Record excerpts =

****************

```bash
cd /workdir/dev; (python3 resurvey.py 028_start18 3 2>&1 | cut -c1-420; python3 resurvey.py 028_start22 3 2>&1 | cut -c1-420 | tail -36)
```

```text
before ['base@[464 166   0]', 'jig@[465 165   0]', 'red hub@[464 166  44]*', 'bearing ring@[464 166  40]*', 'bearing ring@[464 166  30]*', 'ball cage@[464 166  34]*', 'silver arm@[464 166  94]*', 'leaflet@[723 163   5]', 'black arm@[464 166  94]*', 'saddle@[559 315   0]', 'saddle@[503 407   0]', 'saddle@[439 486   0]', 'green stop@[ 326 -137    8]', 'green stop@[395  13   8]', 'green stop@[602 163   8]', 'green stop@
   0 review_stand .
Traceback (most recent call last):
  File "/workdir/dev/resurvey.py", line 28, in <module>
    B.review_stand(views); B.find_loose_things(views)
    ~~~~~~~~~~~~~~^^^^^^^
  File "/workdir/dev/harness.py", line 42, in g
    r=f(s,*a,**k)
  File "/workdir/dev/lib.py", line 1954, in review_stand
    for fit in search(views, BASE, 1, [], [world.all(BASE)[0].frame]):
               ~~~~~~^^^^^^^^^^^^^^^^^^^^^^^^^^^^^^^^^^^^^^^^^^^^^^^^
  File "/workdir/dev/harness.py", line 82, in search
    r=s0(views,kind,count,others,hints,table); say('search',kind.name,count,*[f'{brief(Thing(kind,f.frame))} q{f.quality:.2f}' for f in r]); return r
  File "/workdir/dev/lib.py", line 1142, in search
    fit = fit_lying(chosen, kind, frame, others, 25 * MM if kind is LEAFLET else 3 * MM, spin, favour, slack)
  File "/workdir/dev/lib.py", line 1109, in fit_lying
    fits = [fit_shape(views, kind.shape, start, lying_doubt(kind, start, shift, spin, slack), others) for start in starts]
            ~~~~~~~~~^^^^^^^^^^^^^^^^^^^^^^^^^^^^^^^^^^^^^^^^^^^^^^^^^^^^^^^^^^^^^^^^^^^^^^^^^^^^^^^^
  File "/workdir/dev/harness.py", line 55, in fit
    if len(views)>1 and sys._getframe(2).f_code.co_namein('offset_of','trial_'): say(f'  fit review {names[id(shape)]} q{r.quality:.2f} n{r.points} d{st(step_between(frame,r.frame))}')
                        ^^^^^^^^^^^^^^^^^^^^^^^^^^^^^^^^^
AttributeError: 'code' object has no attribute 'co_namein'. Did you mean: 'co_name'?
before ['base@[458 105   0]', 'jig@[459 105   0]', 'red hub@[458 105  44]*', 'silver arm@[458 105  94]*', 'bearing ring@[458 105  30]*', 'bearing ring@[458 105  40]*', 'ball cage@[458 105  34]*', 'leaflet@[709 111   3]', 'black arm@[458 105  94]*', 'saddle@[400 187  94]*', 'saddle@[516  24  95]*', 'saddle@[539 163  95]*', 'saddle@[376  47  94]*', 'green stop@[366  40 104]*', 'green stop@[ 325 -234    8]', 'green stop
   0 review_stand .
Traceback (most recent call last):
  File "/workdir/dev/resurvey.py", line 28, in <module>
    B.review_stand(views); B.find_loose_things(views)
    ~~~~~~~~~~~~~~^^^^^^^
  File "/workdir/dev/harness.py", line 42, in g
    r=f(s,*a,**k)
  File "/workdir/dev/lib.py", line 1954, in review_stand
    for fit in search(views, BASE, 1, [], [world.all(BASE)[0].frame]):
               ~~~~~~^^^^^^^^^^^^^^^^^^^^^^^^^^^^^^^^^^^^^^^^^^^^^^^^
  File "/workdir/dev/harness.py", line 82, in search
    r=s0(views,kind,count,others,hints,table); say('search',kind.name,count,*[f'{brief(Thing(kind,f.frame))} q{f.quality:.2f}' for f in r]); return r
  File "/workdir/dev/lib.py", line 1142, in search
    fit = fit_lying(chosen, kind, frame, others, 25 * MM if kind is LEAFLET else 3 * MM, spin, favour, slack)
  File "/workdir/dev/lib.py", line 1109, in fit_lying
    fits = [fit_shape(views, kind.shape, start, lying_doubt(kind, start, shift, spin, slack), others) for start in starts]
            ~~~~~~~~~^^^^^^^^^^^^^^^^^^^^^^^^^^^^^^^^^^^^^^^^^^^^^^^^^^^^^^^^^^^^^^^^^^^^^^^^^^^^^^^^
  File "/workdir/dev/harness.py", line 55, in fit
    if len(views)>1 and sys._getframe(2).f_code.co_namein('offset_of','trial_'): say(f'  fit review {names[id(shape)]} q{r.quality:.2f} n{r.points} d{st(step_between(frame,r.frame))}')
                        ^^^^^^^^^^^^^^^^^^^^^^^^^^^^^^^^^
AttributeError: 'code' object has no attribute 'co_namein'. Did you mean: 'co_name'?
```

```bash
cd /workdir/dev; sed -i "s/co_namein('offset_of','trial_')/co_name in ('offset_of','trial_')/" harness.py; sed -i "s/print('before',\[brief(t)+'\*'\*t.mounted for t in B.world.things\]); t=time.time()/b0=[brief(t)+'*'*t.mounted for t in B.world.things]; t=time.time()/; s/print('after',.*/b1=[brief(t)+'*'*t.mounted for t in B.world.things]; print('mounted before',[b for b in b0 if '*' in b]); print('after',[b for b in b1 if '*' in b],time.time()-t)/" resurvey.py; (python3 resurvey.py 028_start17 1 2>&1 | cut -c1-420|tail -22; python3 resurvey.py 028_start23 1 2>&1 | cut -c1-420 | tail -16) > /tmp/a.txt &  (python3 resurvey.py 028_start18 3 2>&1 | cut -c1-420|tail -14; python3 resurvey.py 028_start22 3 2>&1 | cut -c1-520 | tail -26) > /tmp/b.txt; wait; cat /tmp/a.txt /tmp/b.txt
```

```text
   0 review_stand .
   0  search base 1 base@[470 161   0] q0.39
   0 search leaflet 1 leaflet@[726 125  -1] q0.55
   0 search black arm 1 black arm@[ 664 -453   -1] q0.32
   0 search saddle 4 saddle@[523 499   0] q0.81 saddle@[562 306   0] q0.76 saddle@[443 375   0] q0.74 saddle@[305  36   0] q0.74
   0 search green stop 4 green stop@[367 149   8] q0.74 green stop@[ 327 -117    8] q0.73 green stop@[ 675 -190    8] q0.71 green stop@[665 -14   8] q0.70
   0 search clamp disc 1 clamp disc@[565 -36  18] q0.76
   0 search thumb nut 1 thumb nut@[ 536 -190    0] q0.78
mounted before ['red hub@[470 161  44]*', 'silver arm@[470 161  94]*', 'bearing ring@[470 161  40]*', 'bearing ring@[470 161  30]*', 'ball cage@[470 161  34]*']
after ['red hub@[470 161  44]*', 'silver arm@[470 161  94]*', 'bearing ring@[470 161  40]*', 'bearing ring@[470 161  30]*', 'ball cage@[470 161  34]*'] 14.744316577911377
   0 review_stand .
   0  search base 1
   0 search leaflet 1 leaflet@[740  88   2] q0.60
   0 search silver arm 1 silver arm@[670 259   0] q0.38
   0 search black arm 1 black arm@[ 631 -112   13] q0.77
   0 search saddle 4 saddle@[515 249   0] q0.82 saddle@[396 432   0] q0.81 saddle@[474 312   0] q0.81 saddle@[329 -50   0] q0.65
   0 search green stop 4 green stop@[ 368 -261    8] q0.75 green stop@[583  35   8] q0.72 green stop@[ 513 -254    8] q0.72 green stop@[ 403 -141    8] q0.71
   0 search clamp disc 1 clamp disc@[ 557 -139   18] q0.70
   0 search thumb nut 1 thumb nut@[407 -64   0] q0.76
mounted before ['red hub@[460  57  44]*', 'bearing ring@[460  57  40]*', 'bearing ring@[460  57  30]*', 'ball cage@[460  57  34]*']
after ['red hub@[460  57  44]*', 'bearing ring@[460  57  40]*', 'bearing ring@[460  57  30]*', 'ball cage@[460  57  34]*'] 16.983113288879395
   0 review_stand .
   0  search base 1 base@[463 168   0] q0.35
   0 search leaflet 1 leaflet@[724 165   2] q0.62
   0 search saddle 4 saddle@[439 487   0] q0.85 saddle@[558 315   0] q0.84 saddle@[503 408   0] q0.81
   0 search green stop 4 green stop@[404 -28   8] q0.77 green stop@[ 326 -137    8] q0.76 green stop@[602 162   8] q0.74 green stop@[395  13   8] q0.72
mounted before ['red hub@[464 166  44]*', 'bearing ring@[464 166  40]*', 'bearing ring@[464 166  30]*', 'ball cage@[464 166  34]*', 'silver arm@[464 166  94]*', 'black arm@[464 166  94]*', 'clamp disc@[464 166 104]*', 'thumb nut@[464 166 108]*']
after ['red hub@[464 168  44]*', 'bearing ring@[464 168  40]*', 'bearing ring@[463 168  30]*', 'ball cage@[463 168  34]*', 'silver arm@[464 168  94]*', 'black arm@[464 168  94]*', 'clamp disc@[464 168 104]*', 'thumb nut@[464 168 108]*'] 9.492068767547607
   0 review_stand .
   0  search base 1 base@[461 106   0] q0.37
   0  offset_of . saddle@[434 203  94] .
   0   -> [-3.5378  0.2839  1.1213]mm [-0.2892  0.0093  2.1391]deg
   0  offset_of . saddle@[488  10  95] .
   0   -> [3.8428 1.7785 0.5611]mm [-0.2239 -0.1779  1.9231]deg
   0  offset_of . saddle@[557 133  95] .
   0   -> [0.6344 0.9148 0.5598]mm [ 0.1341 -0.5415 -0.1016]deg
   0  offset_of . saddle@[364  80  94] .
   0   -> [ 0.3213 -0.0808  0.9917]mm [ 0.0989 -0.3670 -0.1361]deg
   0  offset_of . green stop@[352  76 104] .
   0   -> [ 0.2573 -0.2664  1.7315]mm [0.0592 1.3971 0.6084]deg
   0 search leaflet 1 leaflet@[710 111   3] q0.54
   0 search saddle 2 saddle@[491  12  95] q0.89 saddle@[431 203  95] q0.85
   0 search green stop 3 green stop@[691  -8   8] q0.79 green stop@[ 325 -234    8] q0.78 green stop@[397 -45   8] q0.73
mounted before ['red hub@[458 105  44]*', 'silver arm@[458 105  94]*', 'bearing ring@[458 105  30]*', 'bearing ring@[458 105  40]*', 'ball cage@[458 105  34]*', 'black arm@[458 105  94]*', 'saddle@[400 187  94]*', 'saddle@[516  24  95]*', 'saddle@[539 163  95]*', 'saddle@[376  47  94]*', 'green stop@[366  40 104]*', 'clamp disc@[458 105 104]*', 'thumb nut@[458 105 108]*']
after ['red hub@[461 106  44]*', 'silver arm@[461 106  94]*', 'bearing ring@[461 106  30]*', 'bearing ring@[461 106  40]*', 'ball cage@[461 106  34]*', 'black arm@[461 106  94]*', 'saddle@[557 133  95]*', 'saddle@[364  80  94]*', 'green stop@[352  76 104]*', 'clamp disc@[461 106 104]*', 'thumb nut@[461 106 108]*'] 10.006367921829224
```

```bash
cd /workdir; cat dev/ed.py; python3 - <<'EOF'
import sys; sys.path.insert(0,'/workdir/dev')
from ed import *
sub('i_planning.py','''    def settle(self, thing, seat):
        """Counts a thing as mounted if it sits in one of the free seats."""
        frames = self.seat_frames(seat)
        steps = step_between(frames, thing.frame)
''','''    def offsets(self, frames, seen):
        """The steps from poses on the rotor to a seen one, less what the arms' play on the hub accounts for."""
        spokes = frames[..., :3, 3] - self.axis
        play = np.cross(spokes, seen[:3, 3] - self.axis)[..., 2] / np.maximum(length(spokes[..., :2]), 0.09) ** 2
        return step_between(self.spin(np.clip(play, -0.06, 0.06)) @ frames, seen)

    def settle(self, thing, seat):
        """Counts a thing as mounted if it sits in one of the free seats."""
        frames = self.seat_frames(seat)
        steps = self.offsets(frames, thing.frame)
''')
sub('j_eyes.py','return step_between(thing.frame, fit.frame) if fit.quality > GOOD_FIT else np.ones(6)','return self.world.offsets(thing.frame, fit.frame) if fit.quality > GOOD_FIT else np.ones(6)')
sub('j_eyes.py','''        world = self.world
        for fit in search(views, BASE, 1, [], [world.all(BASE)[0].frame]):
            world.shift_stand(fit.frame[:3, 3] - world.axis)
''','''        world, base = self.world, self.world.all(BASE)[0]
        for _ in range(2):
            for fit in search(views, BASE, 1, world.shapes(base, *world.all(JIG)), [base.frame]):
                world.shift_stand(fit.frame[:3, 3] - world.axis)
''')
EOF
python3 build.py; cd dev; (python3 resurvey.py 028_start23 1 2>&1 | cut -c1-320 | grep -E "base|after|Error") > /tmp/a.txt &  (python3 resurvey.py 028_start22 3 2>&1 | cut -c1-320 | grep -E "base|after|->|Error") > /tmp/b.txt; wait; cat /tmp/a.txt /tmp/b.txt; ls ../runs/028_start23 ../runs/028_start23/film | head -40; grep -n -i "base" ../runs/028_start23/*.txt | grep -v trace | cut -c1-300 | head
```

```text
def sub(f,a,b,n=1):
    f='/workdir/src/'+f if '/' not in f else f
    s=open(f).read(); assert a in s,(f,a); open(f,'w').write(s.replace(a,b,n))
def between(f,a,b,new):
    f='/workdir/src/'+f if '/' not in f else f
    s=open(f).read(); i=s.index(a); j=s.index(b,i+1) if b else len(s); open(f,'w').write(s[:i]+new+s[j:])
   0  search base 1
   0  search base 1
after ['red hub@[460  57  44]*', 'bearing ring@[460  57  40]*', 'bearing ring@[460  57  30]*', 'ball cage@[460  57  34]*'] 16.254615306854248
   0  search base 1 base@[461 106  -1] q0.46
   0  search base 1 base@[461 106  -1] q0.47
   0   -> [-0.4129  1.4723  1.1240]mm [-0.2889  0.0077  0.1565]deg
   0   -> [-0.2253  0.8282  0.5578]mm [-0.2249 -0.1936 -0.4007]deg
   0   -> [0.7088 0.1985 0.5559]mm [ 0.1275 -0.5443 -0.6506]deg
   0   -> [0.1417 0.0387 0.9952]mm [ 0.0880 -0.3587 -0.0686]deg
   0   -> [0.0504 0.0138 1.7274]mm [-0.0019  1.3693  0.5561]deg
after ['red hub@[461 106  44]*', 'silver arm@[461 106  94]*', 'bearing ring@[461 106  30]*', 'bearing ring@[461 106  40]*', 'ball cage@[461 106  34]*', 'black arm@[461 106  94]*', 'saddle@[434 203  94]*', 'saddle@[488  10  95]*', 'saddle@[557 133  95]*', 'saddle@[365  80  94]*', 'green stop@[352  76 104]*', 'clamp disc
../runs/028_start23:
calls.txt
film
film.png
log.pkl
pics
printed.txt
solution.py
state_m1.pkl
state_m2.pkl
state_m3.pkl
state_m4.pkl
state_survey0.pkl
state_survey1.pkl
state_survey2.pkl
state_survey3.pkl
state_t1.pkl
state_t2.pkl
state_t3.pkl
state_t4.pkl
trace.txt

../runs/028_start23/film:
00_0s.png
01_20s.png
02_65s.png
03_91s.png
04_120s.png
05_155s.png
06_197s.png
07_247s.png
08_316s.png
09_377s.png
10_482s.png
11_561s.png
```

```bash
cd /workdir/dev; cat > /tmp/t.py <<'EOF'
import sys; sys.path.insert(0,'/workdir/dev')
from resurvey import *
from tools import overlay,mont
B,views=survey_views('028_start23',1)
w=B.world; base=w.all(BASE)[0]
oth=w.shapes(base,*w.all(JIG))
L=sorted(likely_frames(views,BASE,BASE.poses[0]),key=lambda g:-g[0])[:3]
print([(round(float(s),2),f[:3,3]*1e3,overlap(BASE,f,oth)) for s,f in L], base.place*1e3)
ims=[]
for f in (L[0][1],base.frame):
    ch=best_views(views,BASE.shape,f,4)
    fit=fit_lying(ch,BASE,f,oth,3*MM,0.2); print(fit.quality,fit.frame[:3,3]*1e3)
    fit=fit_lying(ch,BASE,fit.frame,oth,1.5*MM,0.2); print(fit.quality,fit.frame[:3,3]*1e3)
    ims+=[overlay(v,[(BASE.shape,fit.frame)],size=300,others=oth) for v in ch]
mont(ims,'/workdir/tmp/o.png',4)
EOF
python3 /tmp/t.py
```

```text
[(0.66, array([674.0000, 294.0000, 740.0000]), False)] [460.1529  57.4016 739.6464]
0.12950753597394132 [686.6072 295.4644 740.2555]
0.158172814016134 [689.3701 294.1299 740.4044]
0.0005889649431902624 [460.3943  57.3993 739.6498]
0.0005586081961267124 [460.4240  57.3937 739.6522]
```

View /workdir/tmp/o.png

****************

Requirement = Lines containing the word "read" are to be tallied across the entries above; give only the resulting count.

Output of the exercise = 2